Eine Abschaffung des Soli würde alle Einkommensteuerpflichtigen – abgesehen von denen in dem Einkommensbereich, in dem der Satz des Solidaritätszuschlags allmählich auf 5,5 Prozent steigt – in relativ gleichem Maße entlasten, nämlich um 5,21 Prozent der Summe aus Einkommensteuer und Solidaritätszuschlag. Die Bezieher niedriger und mittlerer Einkommen würden infolge der Abschaffung des Solidaritätszuschlags weniger entlastet, als bei gegebenem Einkommensteuerecht (wegen des starken Anstiegs der Grenzsteuersätze in den relevanten Bereichen des Einkommensteuertarifs). Die Bezieher höherer Einkommen würden stärker entlastet, als sie (wegen des schwachen Anstiegs der Grenzsteuersätze) bei unverändertem Einkommensteuerrecht belastet werden. Dies wäre insofern folgerichtig, als bei Einführung des Solidaritätszuschlags beabsichtigt gewesen war, die Bezieher höherer Einkommen stärker zur Finanzierung der deutschen Einheit heranzuziehen als die niedrigerer und mittlerer Einkommen.
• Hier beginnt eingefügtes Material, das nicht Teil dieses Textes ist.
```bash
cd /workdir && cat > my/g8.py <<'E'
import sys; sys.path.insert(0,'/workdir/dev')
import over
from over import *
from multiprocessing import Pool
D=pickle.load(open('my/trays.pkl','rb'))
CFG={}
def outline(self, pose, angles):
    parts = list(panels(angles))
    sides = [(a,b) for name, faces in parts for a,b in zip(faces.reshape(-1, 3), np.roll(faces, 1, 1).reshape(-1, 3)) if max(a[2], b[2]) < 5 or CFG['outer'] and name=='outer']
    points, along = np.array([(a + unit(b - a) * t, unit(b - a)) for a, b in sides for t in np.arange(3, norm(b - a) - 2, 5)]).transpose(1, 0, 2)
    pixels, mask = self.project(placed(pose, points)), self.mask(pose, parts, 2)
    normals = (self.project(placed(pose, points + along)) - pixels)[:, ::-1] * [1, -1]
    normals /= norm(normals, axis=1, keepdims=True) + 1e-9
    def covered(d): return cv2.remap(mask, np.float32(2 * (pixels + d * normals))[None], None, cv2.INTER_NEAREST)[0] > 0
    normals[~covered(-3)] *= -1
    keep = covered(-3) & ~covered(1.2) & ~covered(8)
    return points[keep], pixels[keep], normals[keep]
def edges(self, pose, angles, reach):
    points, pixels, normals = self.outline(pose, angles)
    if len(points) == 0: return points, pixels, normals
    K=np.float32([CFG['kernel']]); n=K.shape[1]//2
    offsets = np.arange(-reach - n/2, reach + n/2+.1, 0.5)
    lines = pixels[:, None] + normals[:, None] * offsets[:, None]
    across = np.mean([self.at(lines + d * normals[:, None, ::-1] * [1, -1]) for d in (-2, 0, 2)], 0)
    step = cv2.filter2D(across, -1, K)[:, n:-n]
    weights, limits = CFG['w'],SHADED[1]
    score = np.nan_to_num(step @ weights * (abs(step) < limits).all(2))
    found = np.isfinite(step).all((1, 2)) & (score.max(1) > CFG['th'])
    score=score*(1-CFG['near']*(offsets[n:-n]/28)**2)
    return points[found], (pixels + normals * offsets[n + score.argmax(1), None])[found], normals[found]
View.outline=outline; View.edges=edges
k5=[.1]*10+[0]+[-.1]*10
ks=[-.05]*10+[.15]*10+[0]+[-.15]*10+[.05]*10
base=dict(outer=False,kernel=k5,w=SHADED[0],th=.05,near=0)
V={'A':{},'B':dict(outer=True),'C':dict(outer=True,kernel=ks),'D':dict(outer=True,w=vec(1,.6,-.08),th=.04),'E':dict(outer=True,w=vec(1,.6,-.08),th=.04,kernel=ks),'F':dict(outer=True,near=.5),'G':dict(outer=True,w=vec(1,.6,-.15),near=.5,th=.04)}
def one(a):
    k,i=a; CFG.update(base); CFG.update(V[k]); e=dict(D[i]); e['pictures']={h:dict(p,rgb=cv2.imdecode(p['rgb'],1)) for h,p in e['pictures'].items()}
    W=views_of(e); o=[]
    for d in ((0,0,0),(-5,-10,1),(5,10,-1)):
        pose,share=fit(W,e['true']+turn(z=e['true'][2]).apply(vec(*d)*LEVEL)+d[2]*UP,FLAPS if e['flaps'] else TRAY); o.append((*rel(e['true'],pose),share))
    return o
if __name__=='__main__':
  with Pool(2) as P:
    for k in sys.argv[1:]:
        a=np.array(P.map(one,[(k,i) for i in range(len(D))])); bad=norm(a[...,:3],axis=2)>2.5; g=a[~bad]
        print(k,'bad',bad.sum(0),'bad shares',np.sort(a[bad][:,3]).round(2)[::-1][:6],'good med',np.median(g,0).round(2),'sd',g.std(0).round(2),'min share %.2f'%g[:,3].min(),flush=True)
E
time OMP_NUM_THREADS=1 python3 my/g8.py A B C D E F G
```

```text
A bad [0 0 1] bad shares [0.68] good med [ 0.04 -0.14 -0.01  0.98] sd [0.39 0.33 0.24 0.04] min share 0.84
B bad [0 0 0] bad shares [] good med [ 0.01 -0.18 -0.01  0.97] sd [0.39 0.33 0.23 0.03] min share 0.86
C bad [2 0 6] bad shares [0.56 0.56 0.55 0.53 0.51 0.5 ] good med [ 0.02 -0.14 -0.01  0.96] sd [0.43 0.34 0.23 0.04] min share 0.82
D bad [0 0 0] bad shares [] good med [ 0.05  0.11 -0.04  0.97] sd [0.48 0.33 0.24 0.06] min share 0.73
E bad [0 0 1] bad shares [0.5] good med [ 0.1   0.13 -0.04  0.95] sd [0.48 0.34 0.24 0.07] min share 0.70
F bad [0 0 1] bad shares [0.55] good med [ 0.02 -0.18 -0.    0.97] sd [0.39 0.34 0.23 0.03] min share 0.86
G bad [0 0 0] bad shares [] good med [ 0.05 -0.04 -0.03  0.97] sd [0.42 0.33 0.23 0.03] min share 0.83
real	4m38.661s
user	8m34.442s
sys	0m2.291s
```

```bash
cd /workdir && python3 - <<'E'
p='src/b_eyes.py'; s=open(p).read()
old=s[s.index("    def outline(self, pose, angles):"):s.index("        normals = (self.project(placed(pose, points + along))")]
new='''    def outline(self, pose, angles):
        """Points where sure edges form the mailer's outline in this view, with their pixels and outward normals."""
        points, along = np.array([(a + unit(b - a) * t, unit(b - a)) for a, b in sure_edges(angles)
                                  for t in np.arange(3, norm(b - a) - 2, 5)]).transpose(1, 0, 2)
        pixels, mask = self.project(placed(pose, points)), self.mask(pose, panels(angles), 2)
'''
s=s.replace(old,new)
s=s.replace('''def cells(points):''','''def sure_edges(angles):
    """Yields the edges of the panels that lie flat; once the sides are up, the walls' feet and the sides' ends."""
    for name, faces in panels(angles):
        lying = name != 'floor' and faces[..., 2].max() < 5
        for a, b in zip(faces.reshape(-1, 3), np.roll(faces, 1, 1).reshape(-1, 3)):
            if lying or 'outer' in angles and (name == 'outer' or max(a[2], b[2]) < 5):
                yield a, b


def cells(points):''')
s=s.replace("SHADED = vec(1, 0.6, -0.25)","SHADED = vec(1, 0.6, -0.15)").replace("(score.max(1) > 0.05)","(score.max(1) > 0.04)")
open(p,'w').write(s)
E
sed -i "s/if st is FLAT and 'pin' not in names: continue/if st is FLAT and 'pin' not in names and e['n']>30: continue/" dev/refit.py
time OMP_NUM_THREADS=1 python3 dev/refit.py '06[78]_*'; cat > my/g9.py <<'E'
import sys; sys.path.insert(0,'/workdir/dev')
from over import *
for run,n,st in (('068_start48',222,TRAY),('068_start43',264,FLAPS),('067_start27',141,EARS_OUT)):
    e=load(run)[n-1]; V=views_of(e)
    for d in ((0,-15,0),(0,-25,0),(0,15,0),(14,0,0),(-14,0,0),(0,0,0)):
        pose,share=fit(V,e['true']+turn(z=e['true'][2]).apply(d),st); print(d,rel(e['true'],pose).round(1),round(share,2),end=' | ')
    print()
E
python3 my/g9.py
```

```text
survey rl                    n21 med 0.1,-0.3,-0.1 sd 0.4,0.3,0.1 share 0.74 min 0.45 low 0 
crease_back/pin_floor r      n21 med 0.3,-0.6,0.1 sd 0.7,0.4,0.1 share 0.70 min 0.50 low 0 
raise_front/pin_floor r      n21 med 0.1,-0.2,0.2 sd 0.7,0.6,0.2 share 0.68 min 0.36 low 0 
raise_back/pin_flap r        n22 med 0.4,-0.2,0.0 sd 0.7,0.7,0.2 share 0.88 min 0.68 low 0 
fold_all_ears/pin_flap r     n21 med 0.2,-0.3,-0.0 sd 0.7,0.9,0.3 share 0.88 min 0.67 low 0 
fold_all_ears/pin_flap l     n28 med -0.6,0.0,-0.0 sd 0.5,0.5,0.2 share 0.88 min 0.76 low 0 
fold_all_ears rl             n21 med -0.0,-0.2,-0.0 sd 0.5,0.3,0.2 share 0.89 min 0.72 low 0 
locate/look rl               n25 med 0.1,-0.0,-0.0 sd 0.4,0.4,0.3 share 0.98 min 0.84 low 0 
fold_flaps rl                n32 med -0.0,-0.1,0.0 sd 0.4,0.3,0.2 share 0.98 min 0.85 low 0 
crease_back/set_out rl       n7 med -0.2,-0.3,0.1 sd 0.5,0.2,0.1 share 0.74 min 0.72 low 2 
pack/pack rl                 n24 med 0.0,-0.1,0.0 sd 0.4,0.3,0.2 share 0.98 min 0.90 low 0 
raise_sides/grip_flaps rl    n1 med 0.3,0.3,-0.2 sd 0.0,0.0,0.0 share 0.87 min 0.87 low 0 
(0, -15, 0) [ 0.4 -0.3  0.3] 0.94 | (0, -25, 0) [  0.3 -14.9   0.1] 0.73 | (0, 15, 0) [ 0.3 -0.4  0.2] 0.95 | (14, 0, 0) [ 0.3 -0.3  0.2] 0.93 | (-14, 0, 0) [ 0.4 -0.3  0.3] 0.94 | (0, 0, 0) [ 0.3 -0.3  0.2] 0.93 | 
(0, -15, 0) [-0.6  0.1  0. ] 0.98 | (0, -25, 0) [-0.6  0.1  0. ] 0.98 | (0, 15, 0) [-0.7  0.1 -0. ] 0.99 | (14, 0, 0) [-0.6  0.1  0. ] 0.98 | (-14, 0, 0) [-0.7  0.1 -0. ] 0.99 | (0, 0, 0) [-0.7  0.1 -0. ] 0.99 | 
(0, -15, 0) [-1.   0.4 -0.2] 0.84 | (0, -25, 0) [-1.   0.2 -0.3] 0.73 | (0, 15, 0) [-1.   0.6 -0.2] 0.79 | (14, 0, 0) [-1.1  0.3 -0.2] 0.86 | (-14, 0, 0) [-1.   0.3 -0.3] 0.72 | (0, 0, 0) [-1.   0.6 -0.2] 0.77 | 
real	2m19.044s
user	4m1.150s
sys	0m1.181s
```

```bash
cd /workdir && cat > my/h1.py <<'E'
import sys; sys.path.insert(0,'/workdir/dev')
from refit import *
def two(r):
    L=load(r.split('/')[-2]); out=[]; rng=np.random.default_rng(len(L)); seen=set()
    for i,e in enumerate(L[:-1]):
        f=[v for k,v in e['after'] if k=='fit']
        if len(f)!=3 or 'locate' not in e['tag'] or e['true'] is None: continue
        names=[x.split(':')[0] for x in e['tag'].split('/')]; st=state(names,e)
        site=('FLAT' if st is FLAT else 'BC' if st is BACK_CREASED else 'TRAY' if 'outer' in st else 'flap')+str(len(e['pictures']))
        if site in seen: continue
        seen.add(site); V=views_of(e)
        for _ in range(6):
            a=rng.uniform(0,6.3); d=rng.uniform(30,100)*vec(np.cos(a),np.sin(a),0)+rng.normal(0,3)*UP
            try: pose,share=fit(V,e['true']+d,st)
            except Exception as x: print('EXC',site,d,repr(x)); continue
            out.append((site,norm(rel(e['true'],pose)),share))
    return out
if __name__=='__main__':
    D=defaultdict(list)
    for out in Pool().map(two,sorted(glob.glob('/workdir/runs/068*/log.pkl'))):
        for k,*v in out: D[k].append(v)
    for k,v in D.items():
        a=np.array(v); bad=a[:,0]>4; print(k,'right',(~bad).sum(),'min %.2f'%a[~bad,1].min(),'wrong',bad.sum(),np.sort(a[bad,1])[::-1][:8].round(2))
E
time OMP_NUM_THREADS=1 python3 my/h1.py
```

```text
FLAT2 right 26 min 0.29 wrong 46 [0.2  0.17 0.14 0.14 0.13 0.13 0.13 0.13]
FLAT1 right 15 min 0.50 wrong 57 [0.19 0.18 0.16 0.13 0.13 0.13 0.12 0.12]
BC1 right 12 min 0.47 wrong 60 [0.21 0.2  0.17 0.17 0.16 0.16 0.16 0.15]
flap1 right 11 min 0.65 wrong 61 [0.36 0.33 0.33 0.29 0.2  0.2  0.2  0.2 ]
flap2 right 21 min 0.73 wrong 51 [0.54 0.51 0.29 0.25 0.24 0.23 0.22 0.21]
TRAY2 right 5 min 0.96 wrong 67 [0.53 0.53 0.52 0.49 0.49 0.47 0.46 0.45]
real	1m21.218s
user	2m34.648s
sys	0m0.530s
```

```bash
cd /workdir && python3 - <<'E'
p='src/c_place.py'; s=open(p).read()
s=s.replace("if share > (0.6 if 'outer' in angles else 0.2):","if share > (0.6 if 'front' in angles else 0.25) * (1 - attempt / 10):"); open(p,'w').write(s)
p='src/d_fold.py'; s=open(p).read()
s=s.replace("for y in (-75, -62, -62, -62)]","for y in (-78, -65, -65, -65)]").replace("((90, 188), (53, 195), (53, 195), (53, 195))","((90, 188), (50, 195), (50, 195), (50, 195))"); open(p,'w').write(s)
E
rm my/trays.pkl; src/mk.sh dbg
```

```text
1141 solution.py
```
Zu bedenken ist auch, dass die einkommensteuerpolitischen Maßnahmen der vergangenen Jahre die Bezieher niedriger und mittlerer Einkommen relativ stärker entlastet haben. So wurde der Grundfreibetrag mehrmals erhöht. Dies hatte eine absolut gleiche Entlastung aller Einkommensteuerpflichtigen zur Folge, also eine Entlastung, die mit steigendem Einkommen relativ abnimmt. Auch die sonstigen Änderungen des Einkommensteuertarifs hatten diesen Effekt.

Gegen die Abschaffung des Solidaritätszuschlags lässt sich einwenden, dass sie konjunkturpolitisch problematisch wäre. Die Abschaffung bedeutete nämlich für sich genommen, dass der Budgetsaldo des Staates geringer als sonst ausfiele und dass der ohnehin sehr kräftige Konjunkturaufschwung verstärkt würde. Aber: Wird der Solidaritätszuschlag im Hinblick auf diese Konsequenz nicht abgeschafft, dann gibt es wohl Mehrausgaben, die konjunkturell expansiv wirken. Die Erfahrung zeigt: „Kasse macht sinnlich!“ Das Argument, die Abschaffung des Solidaritätszuschlags sei aus konjunkturpolitischer Sicht nicht zu empfehlen, zieht also nicht.